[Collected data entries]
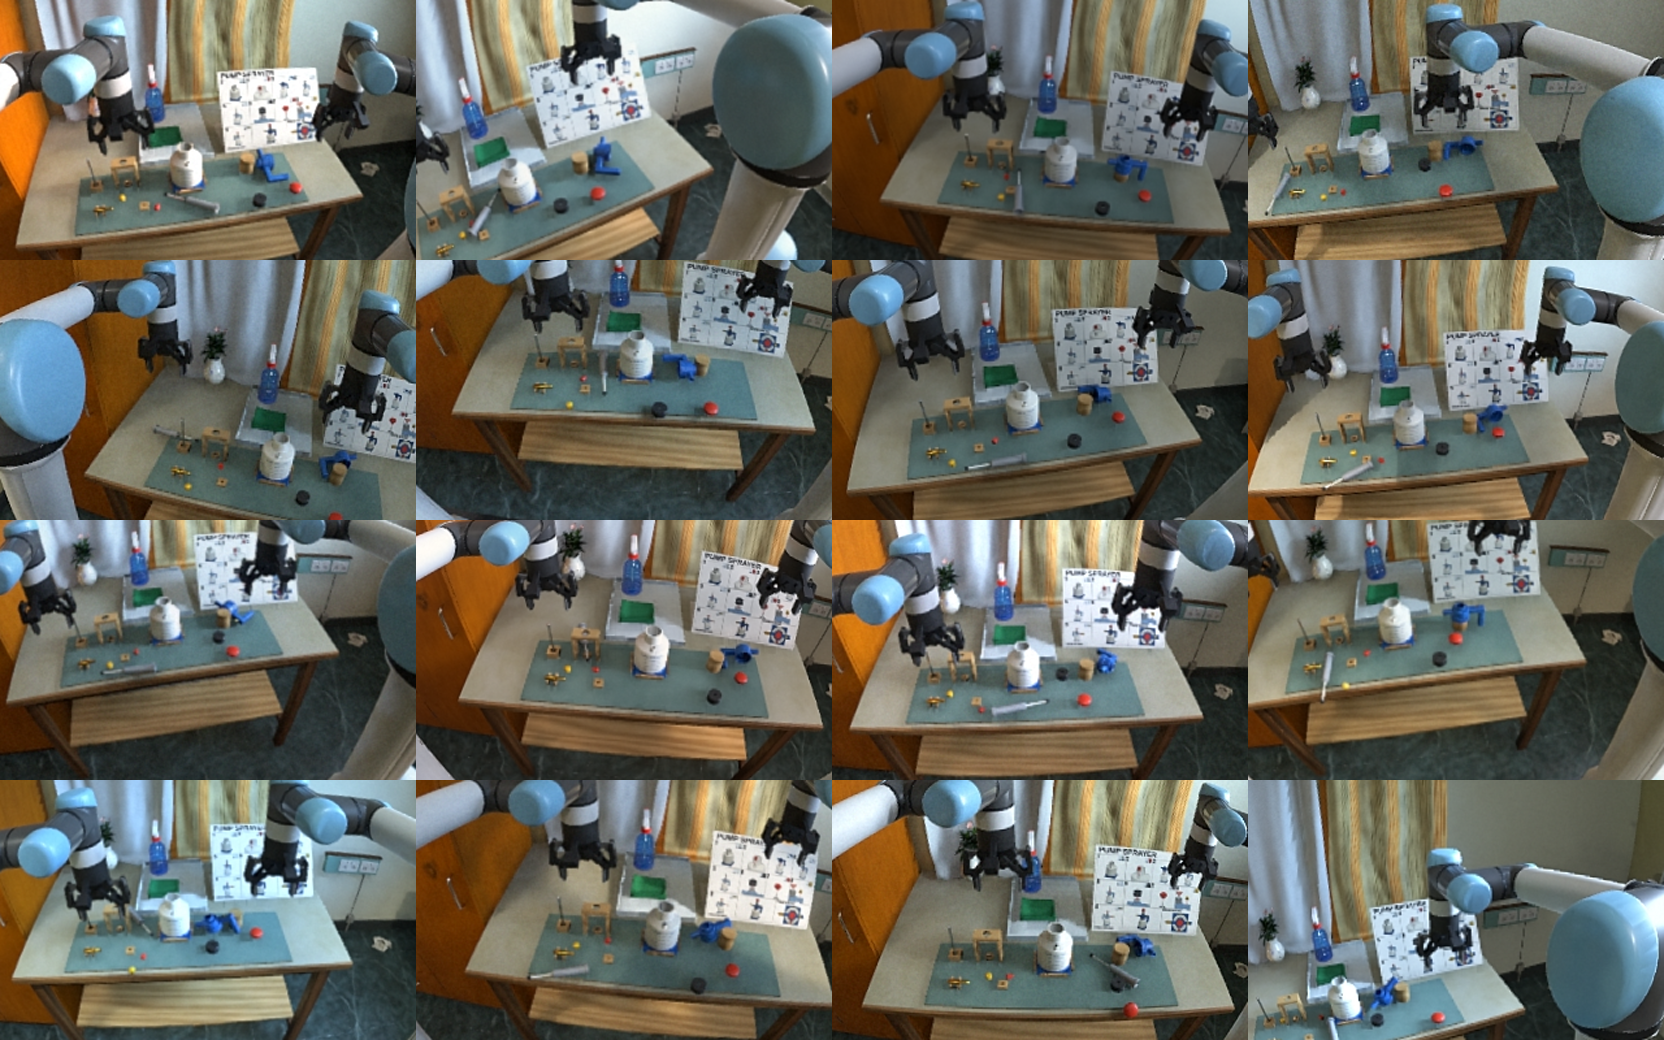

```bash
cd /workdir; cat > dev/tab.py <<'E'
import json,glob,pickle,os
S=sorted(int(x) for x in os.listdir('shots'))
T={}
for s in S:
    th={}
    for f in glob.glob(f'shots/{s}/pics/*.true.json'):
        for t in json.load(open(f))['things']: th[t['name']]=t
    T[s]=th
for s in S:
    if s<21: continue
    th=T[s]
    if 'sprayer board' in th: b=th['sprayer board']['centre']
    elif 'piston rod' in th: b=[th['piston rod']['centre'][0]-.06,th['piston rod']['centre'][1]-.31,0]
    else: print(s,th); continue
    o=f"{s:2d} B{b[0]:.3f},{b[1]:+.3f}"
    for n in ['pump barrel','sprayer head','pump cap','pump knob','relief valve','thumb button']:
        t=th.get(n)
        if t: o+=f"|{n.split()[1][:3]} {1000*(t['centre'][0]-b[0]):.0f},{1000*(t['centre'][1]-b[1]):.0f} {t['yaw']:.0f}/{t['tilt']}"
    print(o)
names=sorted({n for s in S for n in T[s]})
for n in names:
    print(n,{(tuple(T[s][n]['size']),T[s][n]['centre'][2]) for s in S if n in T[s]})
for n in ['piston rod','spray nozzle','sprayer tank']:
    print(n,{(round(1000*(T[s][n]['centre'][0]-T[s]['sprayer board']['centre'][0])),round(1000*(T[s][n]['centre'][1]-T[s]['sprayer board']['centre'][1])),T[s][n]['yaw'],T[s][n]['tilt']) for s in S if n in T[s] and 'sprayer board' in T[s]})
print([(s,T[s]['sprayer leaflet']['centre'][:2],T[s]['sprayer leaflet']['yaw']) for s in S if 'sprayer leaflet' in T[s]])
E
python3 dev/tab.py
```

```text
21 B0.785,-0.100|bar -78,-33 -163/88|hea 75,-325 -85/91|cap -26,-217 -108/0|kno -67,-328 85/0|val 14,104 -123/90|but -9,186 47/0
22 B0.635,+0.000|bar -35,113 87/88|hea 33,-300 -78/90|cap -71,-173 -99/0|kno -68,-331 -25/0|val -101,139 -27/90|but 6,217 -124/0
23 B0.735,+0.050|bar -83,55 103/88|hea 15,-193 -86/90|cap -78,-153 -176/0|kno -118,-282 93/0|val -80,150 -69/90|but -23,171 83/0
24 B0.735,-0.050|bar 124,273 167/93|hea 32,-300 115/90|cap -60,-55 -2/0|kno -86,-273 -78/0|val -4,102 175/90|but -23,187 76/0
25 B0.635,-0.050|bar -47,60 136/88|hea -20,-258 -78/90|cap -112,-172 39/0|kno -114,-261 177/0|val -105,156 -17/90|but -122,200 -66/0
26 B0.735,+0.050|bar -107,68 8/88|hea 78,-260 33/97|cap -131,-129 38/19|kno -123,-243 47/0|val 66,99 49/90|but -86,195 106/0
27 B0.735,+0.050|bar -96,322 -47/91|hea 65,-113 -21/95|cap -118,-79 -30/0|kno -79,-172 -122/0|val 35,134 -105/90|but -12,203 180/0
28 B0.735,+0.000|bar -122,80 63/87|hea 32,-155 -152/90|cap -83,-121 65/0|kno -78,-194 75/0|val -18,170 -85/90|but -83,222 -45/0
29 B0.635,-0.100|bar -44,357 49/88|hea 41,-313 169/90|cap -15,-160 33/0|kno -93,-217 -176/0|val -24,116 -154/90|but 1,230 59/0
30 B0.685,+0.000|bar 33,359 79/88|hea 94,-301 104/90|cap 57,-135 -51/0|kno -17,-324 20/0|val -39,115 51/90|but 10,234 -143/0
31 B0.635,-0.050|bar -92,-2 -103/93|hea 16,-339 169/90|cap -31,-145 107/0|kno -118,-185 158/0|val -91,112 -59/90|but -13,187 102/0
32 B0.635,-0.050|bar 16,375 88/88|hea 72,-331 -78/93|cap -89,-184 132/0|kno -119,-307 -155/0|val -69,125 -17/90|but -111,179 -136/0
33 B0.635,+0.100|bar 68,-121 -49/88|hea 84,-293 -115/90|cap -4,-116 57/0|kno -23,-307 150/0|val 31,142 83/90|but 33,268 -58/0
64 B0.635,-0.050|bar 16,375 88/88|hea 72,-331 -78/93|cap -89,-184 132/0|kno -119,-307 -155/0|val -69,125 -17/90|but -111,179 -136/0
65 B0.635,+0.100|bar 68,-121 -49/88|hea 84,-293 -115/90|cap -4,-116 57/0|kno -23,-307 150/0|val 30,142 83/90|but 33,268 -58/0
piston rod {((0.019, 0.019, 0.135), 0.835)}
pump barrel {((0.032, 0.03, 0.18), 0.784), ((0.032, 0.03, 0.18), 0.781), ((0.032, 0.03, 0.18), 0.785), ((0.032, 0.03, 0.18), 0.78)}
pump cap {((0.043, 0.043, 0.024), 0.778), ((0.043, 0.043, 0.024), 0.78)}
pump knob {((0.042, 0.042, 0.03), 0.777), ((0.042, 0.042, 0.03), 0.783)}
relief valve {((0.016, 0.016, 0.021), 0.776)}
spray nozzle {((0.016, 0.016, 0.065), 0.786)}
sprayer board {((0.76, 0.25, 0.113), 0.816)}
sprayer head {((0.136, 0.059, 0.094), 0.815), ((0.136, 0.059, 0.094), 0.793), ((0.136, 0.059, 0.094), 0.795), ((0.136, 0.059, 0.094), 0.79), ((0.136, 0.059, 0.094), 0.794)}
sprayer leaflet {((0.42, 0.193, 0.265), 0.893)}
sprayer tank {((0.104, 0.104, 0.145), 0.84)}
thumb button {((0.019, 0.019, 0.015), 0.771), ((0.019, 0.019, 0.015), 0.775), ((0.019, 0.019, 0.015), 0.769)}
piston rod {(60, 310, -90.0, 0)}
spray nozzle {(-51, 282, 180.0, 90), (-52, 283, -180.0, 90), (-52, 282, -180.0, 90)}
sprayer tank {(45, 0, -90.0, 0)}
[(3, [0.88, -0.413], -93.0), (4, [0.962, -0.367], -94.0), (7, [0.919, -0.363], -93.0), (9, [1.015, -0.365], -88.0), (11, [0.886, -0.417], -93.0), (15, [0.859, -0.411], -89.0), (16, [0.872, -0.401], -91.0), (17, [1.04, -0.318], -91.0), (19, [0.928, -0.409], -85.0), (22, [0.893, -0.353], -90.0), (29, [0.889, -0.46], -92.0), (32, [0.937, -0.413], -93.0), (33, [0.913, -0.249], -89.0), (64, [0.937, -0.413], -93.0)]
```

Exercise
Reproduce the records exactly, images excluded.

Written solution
```bash
cd /workdir; cat > dev/tab.py <<'E'
import json,glob,pickle,os
S=sorted(int(x) for x in os.listdir('shots'))
T={}
for s in S:
    th={}
    for f in glob.glob(f'shots/{s}/pics/*.true.json'):
        for t in json.load(open(f))['things']: th[t['name']]=t
    T[s]=th
for s in S:
    if s<21: continue
    th=T[s]
    if 'sprayer board' in th: b=th['sprayer board']['centre']
    elif 'piston rod' in th: b=[th['piston rod']['centre'][0]-.06,th['piston rod']['centre'][1]-.31,0]
    else: print(s,th); continue
    o=f"{s:2d} B{b[0]:.3f},{b[1]:+.3f}"
    for n in ['pump barrel','sprayer head','pump cap','pump knob','relief valve','thumb button']:
        t=th.get(n)
        if t: o+=f"|{n.split()[1][:3]} {1000*(t['centre'][0]-b[0]):.0f},{1000*(t['centre'][1]-b[1]):.0f} {t['yaw']:.0f}/{t['tilt']}"
    print(o)
names=sorted({n for s in S for n in T[s]})
for n in names:
    print(n,{(tuple(T[s][n]['size']),T[s][n]['centre'][2]) for s in S if n in T[s]})
for n in ['piston rod','spray nozzle','sprayer tank']:
    print(n,{(round(1000*(T[s][n]['centre'][0]-T[s]['sprayer board']['centre'][0])),round(1000*(T[s][n]['centre'][1]-T[s]['sprayer board']['centre'][1])),T[s][n]['yaw'],T[s][n]['tilt']) for s in S if n in T[s] and 'sprayer board' in T[s]})
print([(s,T[s]['sprayer leaflet']['centre'][:2],T[s]['sprayer leaflet']['yaw']) for s in S if 'sprayer leaflet' in T[s]])
E
python3 dev/tab.py
```

```text
21 B0.785,-0.100|bar -78,-33 -163/88|hea 75,-325 -85/91|cap -26,-217 -108/0|kno -67,-328 85/0|val 14,104 -123/90|but -9,186 47/0
22 B0.635,+0.000|bar -35,113 87/88|hea 33,-300 -78/90|cap -71,-173 -99/0|kno -68,-331 -25/0|val -101,139 -27/90|but 6,217 -124/0
23 B0.735,+0.050|bar -83,55 103/88|hea 15,-193 -86/90|cap -78,-153 -176/0|kno -118,-282 93/0|val -80,150 -69/90|but -23,171 83/0
24 B0.735,-0.050|bar 124,273 167/93|hea 32,-300 115/90|cap -60,-55 -2/0|kno -86,-273 -78/0|val -4,102 175/90|but -23,187 76/0
25 B0.635,-0.050|bar -47,60 136/88|hea -20,-258 -78/90|cap -112,-172 39/0|kno -114,-261 177/0|val -105,156 -17/90|but -122,200 -66/0
26 B0.735,+0.050|bar -107,68 8/88|hea 78,-260 33/97|cap -131,-129 38/19|kno -123,-243 47/0|val 66,99 49/90|but -86,195 106/0
27 B0.735,+0.050|bar -96,322 -47/91|hea 65,-113 -21/95|cap -118,-79 -30/0|kno -79,-172 -122/0|val 35,134 -105/90|but -12,203 180/0
28 B0.735,+0.000|bar -122,80 63/87|hea 32,-155 -152/90|cap -83,-121 65/0|kno -78,-194 75/0|val -18,170 -85/90|but -83,222 -45/0
29 B0.635,-0.100|bar -44,357 49/88|hea 41,-313 169/90|cap -15,-160 33/0|kno -93,-217 -176/0|val -24,116 -154/90|but 1,230 59/0
30 B0.685,+0.000|bar 33,359 79/88|hea 94,-301 104/90|cap 57,-135 -51/0|kno -17,-324 20/0|val -39,115 51/90|but 10,234 -143/0
31 B0.635,-0.050|bar -92,-2 -103/93|hea 16,-339 169/90|cap -31,-145 107/0|kno -118,-185 158/0|val -91,112 -59/90|but -13,187 102/0
32 B0.635,-0.050|bar 16,375 88/88|hea 72,-331 -78/93|cap -89,-184 132/0|kno -119,-307 -155/0|val -69,125 -17/90|but -111,179 -136/0
33 B0.635,+0.100|bar 68,-121 -49/88|hea 84,-293 -115/90|cap -4,-116 57/0|kno -23,-307 150/0|val 31,142 83/90|but 33,268 -58/0
64 B0.635,-0.050|bar 16,375 88/88|hea 72,-331 -78/93|cap -89,-184 132/0|kno -119,-307 -155/0|val -69,125 -17/90|but -111,179 -136/0
65 B0.635,+0.100|bar 68,-121 -49/88|hea 84,-293 -115/90|cap -4,-116 57/0|kno -23,-307 150/0|val 30,142 83/90|but 33,268 -58/0
piston rod {((0.019, 0.019, 0.135), 0.835)}
pump barrel {((0.032, 0.03, 0.18), 0.784), ((0.032, 0.03, 0.18), 0.781), ((0.032, 0.03, 0.18), 0.785), ((0.032, 0.03, 0.18), 0.78)}
pump cap {((0.043, 0.043, 0.024), 0.778), ((0.043, 0.043, 0.024), 0.78)}
pump knob {((0.042, 0.042, 0.03), 0.777), ((0.042, 0.042, 0.03), 0.783)}
relief valve {((0.016, 0.016, 0.021), 0.776)}
spray nozzle {((0.016, 0.016, 0.065), 0.786)}
sprayer board {((0.76, 0.25, 0.113), 0.816)}
sprayer head {((0.136, 0.059, 0.094), 0.815), ((0.136, 0.059, 0.094), 0.793), ((0.136, 0.059, 0.094), 0.795), ((0.136, 0.059, 0.094), 0.79), ((0.136, 0.059, 0.094), 0.794)}
sprayer leaflet {((0.42, 0.193, 0.265), 0.893)}
sprayer tank {((0.104, 0.104, 0.145), 0.84)}
thumb button {((0.019, 0.019, 0.015), 0.771), ((0.019, 0.019, 0.015), 0.775), ((0.019, 0.019, 0.015), 0.769)}
piston rod {(60, 310, -90.0, 0)}
spray nozzle {(-51, 282, 180.0, 90), (-52, 283, -180.0, 90), (-52, 282, -180.0, 90)}
sprayer tank {(45, 0, -90.0, 0)}
[(3, [0.88, -0.413], -93.0), (4, [0.962, -0.367], -94.0), (7, [0.919, -0.363], -93.0), (9, [1.015, -0.365], -88.0), (11, [0.886, -0.417], -93.0), (15, [0.859, -0.411], -89.0), (16, [0.872, -0.401], -91.0), (17, [1.04, -0.318], -91.0), (19, [0.928, -0.409], -85.0), (22, [0.893, -0.353], -90.0), (29, [0.889, -0.46], -92.0), (32, [0.937, -0.413], -93.0), (33, [0.913, -0.249], -89.0), (64, [0.937, -0.413], -93.0)]
```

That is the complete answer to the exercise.